Epi-retinal Membrane Can Cause Severe Vision Impairment
Epiretinal membrane is known by many names including: epimacular membrane, surface-wrinkling retinopathy, cellophane maculopathy and preretinal macular fibrosis.
The gel like fluid inside the back of the eye, the vitreous, is composed of microscopic fibers that attach to the surface of the retina. With increasing age the vitreous shrinks and pulls away from the retina. This complication, called a posterior vitreous detachment (PVD) causes vitreous floaters, but usually no other adverse effects. However, sometimes when the vitreous pulls away from the retina, damage occurs to the inner surface of the retina. This sometimes forms scar tissue, or an epi-retinal membrane, on the inner surface of the retina. This scar tissue sometimes causes the retina to get distorted or wrinkled (or “pucker”). If the scar tissue forms over the macula the central vision becomes blurred or distorted.
Symptoms of Epi-retinal Membrane
In the early stages, an epiretinal membrane may be asymptomatic, or it may create only a mild reduction in visual acuity. Its progression may cause metamorphosia (a visual distortion) and lead to severe visual impairment. A patient’s visual acuity can range from 20/20 to 20/200 with an epiretinal membrane.
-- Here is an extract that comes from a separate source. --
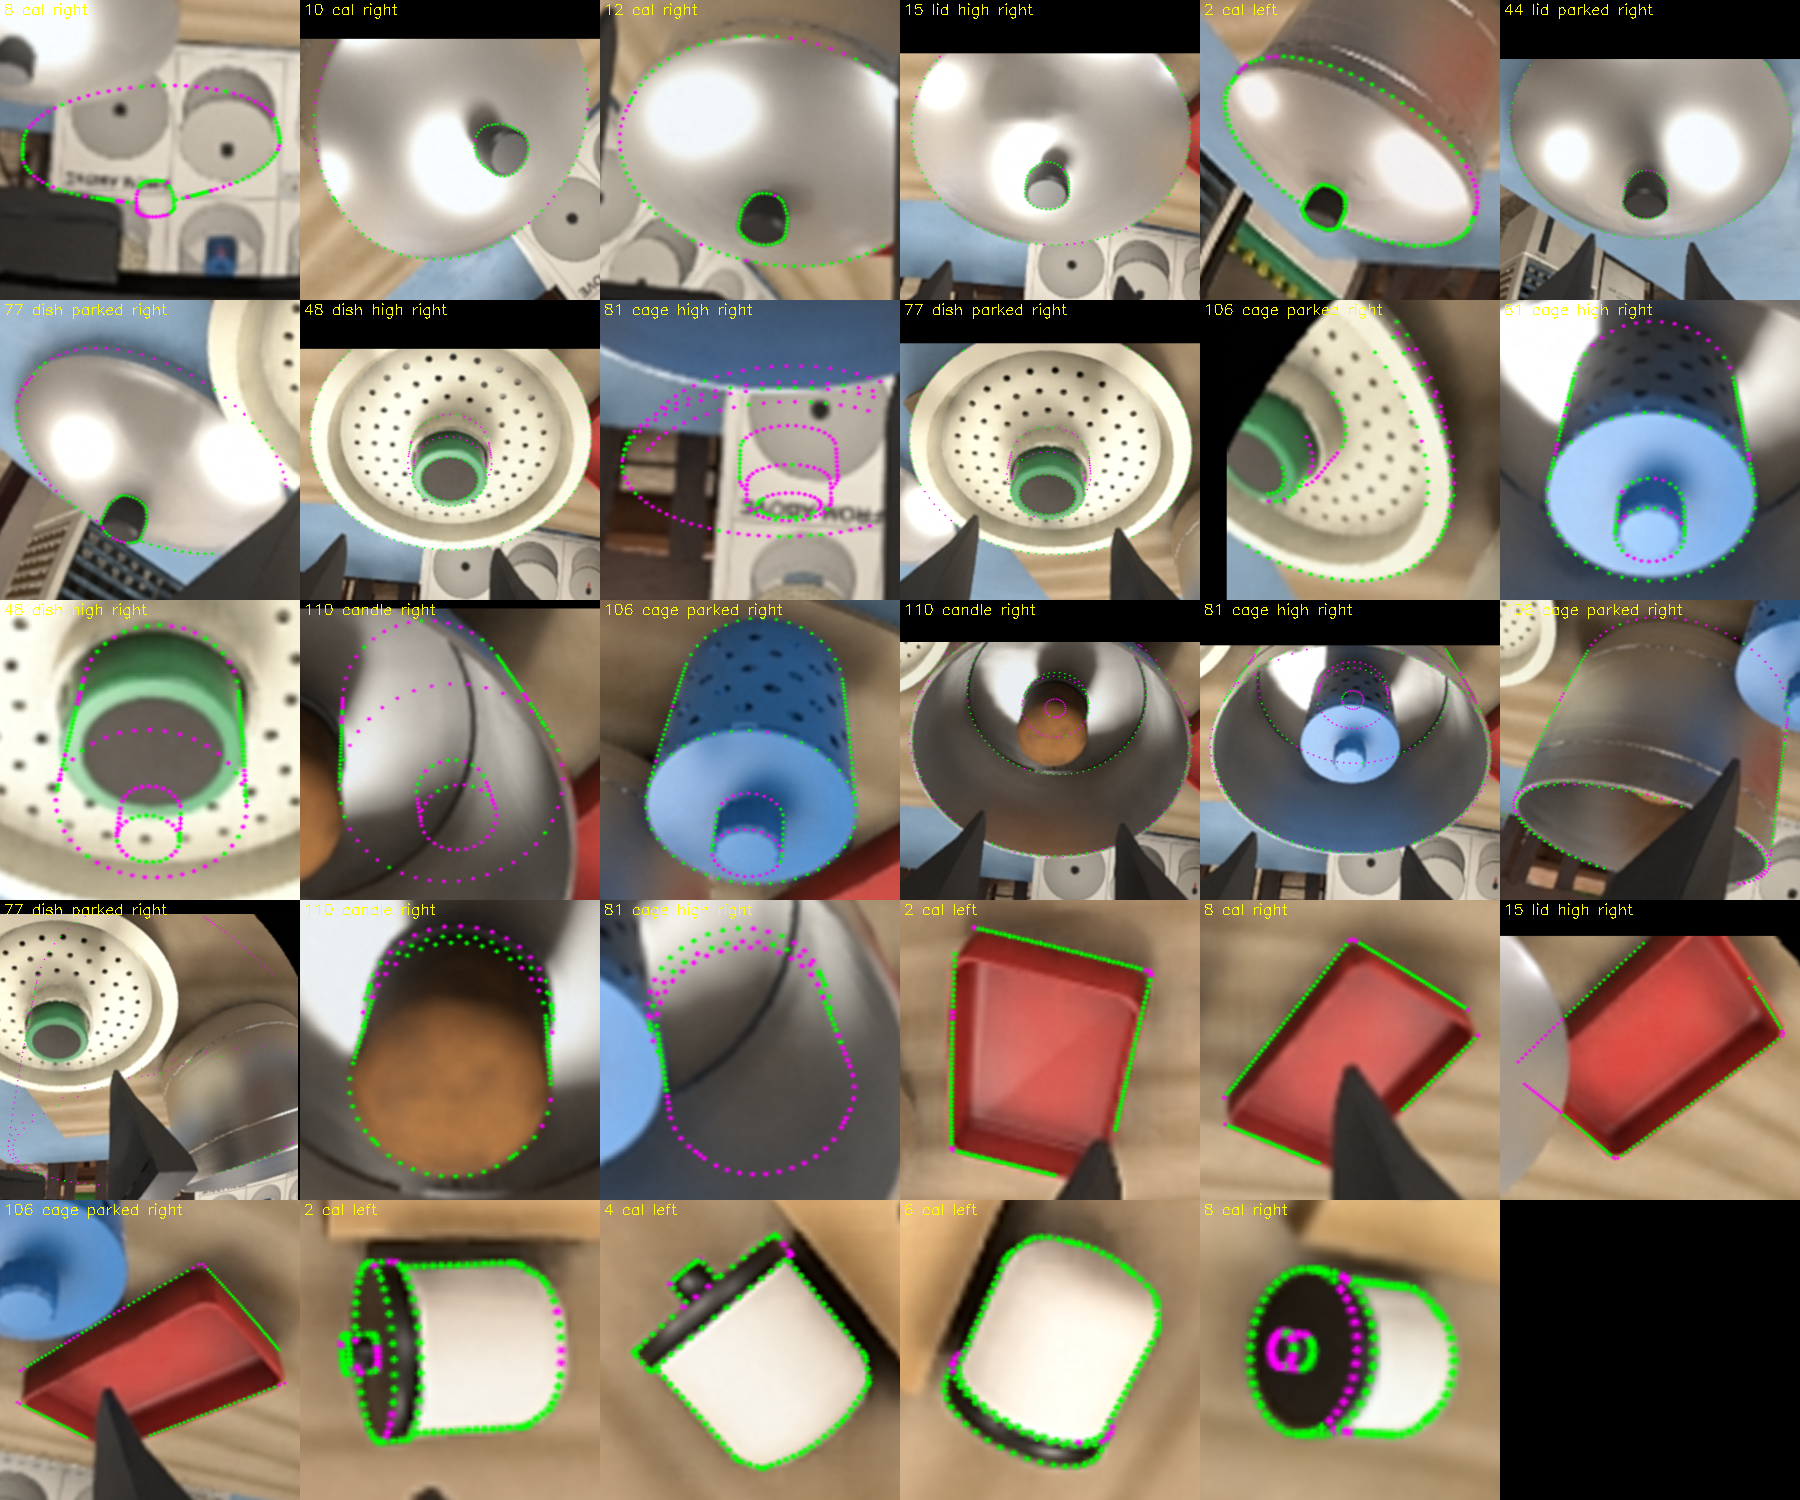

Signs of Epiretinal Membrane
A patient cannot see any visible signs of epiretinal membrane because the condition is limited to the inside of the eye. A patient will only notice vision problems (distortion and blur) that lead the person to an eye doctor, who will be able to see the signs inside the eye.
Diagnosis of Epiretinal Membrane
An epiretinal membrane has a characteristic clinical appearance known to trained eye doctors and the diagnosis is made by an eye doctor during a dilated retina exam, retinal photography or scanning laser ophthalmoscopy. In some cases Fluorescein Angiography may be used to determine if swelling is present and to rule out other retinal diseases. Optical Coherence Tomography (OCT), which provides a scan of the retina (similar to an MRI, but with 200% higher resolution) can be very useful in identifying epiretinal membrane irregularities along the retinal surface.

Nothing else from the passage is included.